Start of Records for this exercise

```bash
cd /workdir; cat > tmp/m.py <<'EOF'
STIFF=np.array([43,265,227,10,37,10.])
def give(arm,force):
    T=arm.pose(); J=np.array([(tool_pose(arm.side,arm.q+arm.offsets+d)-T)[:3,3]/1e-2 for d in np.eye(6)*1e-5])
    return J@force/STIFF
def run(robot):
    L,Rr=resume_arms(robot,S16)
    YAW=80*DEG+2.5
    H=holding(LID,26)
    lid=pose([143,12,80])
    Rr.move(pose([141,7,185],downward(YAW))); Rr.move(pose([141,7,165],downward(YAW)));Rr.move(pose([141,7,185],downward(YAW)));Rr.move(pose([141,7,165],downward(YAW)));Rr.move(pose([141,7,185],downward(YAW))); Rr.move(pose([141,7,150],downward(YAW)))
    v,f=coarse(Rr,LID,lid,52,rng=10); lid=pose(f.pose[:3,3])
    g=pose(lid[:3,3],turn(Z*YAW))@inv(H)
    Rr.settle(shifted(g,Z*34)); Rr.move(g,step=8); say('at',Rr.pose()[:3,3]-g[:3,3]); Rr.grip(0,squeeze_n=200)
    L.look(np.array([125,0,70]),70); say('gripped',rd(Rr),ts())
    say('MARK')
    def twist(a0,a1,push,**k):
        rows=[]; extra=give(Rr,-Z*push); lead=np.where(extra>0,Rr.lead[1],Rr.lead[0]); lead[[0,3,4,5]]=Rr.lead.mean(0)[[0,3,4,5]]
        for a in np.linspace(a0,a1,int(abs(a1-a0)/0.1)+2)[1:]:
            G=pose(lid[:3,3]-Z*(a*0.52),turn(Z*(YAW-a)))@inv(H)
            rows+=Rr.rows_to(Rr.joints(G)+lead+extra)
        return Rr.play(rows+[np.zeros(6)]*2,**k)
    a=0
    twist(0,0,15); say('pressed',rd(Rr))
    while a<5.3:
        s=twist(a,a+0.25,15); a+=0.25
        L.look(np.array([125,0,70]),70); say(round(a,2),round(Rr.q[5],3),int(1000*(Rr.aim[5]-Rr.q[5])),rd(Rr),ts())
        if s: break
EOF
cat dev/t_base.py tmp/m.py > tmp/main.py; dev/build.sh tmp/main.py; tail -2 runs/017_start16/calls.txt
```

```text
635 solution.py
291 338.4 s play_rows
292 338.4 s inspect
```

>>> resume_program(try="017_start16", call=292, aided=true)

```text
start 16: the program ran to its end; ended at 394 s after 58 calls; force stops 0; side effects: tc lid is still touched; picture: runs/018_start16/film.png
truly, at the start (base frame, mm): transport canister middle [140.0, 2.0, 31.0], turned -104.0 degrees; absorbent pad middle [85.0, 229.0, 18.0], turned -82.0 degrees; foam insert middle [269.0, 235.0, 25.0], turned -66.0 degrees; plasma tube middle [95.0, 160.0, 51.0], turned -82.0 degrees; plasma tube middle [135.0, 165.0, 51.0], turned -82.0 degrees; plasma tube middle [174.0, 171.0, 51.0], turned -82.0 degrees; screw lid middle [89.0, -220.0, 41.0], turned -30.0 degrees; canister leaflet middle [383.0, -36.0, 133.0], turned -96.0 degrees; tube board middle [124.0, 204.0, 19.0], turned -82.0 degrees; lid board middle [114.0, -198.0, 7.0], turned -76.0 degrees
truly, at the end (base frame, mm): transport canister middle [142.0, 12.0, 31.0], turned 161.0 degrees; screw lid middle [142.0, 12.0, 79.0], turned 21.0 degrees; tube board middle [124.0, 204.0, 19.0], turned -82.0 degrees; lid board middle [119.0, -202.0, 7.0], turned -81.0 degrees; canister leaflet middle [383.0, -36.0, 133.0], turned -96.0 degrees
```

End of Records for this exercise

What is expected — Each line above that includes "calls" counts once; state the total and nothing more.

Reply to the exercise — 2